Durante décadas, los científicos han debatido si la Luna alguna vez poseyó un campo magnético fuerte y sostenido. Un nuevo análisis de las rocas lunares de la era Apolo sugiere que, si bien la Luna experimentó períodos de intensa actividad magnética, estos fueron breves y poco frecuentes (duraron sólo unos pocos miles de años, potencialmente incluso décadas) en lugar de ser una característica de larga duración. La investigación, publicada en Nature Geoscience, perfecciona nuestra comprensión de la historia temprana de la Luna y las fuerzas que dieron forma a su entorno magnético.
El debate de larga data y el sesgo de muestreo de Apolo
El núcleo del misterio reside en la limitada distribución geográfica de los lugares de aterrizaje de la misión Apolo. Los astronautas aterrizaron aproximadamente en las mismas regiones ecuatoriales, principalmente en llanuras basálticas planas y oscuras llamadas marías. Estas áreas son ricas en basaltos de titanio, lo que las convierte en objetivos fáciles para el aterrizaje, pero crean una muestra sesgada de la composición general de la Luna.
Los análisis iniciales de estas rocas sugirieron un campo magnético más fuerte y persistente de lo que permitían algunos modelos. El pequeño núcleo de la Luna (sólo una séptima parte de su radio) hacía improbable que se produjera un campo fuerte y duradero. Esta discrepancia alimentó el debate.

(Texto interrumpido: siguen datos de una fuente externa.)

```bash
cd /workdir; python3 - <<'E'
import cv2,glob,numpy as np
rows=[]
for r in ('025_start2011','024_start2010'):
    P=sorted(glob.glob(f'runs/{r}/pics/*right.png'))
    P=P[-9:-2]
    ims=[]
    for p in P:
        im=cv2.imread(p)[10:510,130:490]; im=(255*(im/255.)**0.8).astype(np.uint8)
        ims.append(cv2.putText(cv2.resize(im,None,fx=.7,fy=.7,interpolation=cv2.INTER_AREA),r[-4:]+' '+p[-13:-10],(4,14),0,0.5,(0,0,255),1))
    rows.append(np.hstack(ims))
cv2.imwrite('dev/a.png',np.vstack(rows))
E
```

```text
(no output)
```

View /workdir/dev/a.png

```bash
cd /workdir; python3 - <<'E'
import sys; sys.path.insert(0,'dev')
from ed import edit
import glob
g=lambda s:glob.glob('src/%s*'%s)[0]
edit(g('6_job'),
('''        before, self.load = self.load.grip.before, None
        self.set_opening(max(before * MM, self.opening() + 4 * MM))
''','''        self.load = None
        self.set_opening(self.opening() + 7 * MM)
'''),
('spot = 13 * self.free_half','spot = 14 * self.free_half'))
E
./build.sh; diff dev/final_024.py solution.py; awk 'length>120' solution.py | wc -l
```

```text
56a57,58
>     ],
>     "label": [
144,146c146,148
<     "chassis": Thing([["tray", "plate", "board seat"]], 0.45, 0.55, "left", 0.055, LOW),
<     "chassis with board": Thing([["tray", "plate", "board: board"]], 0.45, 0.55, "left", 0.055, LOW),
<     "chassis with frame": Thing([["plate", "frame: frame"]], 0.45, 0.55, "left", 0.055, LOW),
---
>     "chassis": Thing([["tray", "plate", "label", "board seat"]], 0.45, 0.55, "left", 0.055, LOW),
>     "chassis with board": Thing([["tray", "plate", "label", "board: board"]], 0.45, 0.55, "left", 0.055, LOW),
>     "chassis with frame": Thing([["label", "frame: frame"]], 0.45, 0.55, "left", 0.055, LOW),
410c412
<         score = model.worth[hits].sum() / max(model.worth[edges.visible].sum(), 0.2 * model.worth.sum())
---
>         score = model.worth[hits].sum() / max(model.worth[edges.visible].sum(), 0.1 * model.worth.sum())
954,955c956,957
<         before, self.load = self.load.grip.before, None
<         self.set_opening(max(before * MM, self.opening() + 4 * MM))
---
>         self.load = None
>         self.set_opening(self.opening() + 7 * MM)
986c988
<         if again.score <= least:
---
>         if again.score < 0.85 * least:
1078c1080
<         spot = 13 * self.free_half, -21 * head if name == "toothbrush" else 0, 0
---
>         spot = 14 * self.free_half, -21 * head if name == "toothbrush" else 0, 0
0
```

El titanio como clave: vincular la composición de la roca con la fuerza magnética
El nuevo estudio conecta el contenido de titanio en las rocas lunares directamente con su fuerza magnética. Las muestras con menos del 6% de titanio exhibieron campos magnéticos débiles, mientras que aquellas con concentraciones más altas mostraron un magnetismo significativamente más fuerte. Esta correlación sugiere que períodos de intensa actividad magnética coincidieron con el derretimiento de material rico en titanio en las profundidades del manto de la Luna.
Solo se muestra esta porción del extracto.